Pourtant, cela ne l’empêche pas de nous captiver dès la première écoute. Il doit cela à sa voix, qui alterne entre fragilité et vibrato puissant, apathie et envolée poignante. Ses imperfections la rendent organique, authentique. Inutile de comprendre le texte dans le détail pour ressentir l’intensité et la sincérité avec lesquelles il se dévoile. Sa poésie symboliste semble s’adresser à l’âme plus qu’à l’intellect.
SPIRITUALITÉ ET QUÊTE D’IDENTITÉ
Les chœurs qui traversent l’album, comme dans Can’t Keep Anything ou Try as I May confèrent une dimension presque spirituelle au projet. Ce n’est certainement pas anodin, la mythologie et la religion étant des thèmes récurrents de l’album. Nausicaä, par exemple, fait référence au personnage qui, dans l’Odyssée, secourt Ulysse après son naufrage et ne fuit pas face à son apparence répugnante. “Nina”, dans Nina + Field of Cops, représente une forme de divinité omnisciente qui renvoie le narrateur à sa propre stupidité.
Winter termine même le morceau $0 en proclamant l’existence de Dieu. “I’m not kidding this time I think God is actually for real” répète-t-il, brouillant encore une fois les lignes entre vérité et sarcasme. (Traduction : “Je ne rigole pas cette fois, je pense que Dieu existe vraiment”).
UN REGARD SOMBRE SUR LE MONDE DES ADULTES
La dimension spirituelle s’inscrit dans une quête plus large d’identité qui semble constituer le socle de l’album. Ayant tout juste dépassé l’âge symbolique des 21 ans, Cameron Winter entrevoit la vie d’adulte. Il paraît déçu, révolté, presque déjà lassé par ce monde qu’il rejoint. Il se compare à Brian Jones, fondateur et multi-instrumentiste des Rolling Stones au destin tragique, dans le morceau du même nom. Winter s’imagine rencontrer la version adulte de lui-même dans Drinking Age et la décrit comme une ordure. “I met who I’m gonna be / From now on / And he’s a piece of shit”. (Traduction : “J’ai rencontré la personne que je vais être / À partir de maintenant / Et c’est une ordure”).
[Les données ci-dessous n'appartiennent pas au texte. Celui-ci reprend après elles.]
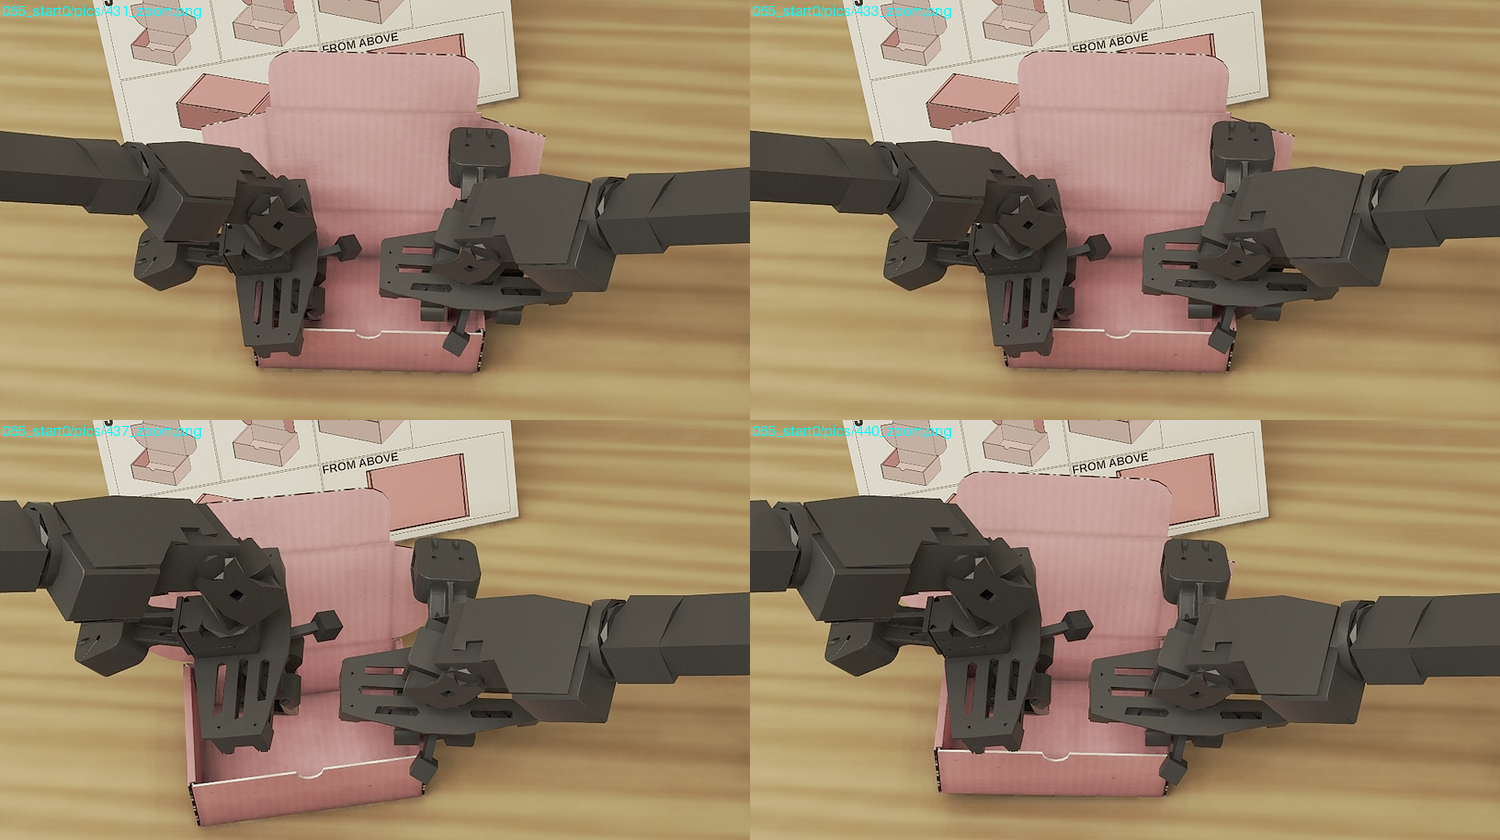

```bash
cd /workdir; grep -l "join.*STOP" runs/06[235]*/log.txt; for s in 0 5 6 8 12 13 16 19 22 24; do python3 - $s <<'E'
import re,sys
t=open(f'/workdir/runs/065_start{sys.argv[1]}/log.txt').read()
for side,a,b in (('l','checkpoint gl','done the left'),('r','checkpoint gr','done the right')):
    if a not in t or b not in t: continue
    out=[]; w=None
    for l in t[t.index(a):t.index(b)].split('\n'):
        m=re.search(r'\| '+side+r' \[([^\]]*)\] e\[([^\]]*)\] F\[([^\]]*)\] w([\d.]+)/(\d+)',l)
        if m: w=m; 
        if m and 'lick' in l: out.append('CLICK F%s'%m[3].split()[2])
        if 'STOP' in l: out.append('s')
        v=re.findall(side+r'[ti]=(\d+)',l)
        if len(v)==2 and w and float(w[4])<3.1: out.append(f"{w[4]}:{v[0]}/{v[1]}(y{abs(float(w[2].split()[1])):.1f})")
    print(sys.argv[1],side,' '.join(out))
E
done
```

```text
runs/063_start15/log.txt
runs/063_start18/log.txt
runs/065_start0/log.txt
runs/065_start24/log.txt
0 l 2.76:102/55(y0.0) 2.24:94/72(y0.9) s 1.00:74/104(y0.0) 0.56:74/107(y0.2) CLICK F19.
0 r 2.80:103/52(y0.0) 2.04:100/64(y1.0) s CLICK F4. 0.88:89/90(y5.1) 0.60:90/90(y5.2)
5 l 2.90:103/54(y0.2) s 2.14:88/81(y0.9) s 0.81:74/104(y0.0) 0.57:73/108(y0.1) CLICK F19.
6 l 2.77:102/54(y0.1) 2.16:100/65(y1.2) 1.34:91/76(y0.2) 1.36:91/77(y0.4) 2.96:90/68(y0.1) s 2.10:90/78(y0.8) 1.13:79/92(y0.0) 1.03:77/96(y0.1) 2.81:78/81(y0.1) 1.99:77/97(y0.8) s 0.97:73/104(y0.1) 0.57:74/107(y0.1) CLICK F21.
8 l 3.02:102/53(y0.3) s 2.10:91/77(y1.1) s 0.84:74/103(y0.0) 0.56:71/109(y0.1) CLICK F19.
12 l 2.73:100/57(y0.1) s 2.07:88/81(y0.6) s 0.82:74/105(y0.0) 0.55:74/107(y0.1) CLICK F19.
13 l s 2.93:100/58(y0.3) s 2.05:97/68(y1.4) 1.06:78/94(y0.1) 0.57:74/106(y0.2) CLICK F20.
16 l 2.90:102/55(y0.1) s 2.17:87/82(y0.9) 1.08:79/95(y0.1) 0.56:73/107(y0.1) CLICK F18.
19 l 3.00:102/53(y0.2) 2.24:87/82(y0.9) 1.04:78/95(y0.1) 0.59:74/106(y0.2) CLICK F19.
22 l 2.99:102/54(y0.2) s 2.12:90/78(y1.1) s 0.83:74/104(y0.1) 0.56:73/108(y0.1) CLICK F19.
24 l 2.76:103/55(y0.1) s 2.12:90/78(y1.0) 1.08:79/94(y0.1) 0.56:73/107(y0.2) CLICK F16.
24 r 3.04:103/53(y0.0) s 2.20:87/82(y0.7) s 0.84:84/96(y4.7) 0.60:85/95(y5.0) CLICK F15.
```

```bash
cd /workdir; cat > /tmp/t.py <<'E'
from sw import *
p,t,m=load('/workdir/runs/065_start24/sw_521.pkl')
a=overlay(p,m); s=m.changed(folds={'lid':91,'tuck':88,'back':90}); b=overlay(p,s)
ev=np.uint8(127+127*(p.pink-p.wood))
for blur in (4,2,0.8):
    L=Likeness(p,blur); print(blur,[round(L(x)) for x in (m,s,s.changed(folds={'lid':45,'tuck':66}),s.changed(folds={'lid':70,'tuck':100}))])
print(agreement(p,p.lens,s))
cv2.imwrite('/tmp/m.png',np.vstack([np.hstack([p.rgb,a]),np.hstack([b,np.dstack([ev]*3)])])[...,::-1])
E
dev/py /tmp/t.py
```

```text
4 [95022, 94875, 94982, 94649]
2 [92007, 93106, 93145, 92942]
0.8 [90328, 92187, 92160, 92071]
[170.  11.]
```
Cette quête le pousse à s’interroger sur son époque et ses travers. Dans Cancer of the Skull où il se dit rempli de métaux lourds. Ou Nina + Field of Cops qui peint un tableau surréaliste et cynique de la société.
Elle l’amène aussi à explorer son rapport aux autres. Il évoque la difficulté (ou l’inutilité) de mettre des mots sur ses sentiments dans We’re thinking the same thing et va à l’encontre de l’amour jetable dans Love Takes Miles.
UN PREMIER DISQUE INCLASSABLE ET PROMETTEUR
Heavy Metal est un album inclassable, qui cultive l’imperfection avec brio et mérite qu’on s’y attarde, pour plusieurs raisons. Son éclectisme, entre folk lo-fi, blues et rock expérimental, qui donne à chaque titre son identité. Ses textes, qui placent Winter en digne héritier des grands auteurs qui l’inspirent. Sa voix, qui porte une charge émotionnelle rare et contagieuse.
On guettera avec beaucoup d’intérêt les prochaines productions du jeune artiste, en solo et avec son groupe Geese.